Naturalmente, la coesistenza in un unico stato democratico rimane sempre una possibilità. Purtroppo per gli ideologi sionisti di Israele, tale Stato difficilmente soddisferà le aspettative minime dei fondatori del Paese, poiché non esisterebbe più sotto forma di Stato ebraico e sionista. Infatti, perché la coesistenza abbia luogo, l’ideologia sionista dovrebbe essere eliminata del tutto.

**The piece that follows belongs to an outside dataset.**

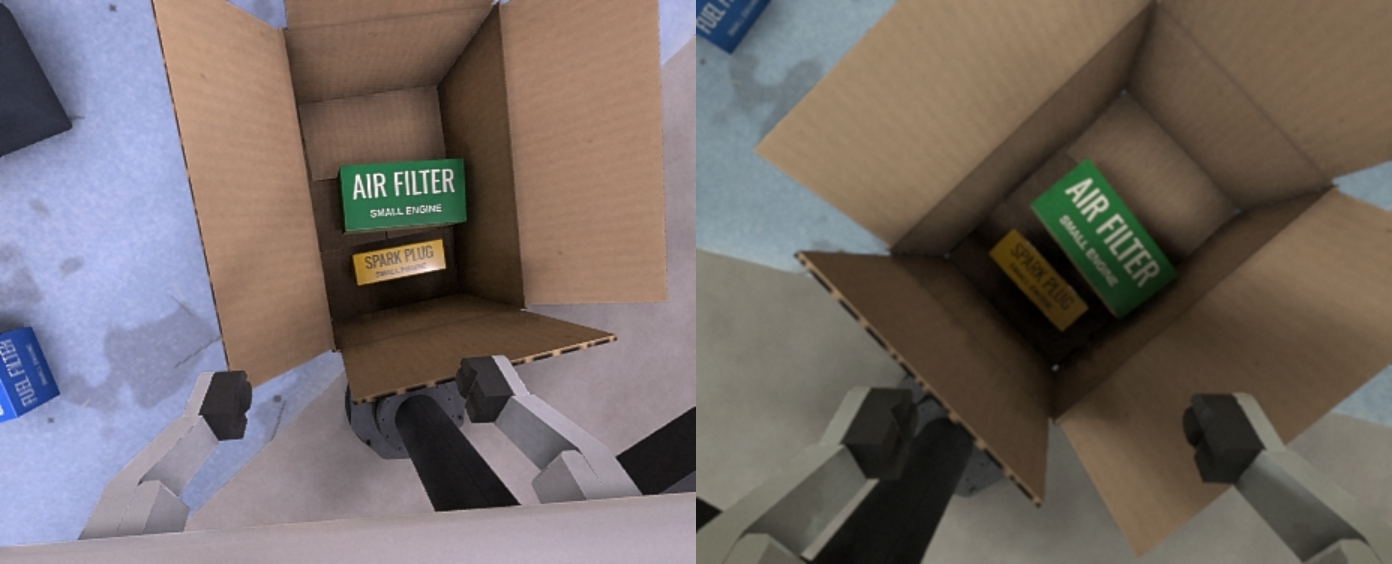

Barak, Netanyahu e Morris hanno ragione: Israele non esisterà ancora a lungo come ‘Stato ebraico’. Parlando in termini strettamente demografici, Israele non è più uno Stato a maggioranza ebraica. La storia ci ha insegnato che musulmani, cristiani ed ebrei possono coesistere pacificamente e prosperare collettivamente, come hanno fatto in tutto il Medio Oriente e nella Penisola Iberica per millenni. Anzi, questa è una previsione –addirittura una profezia– per la quale vale la pena lottare.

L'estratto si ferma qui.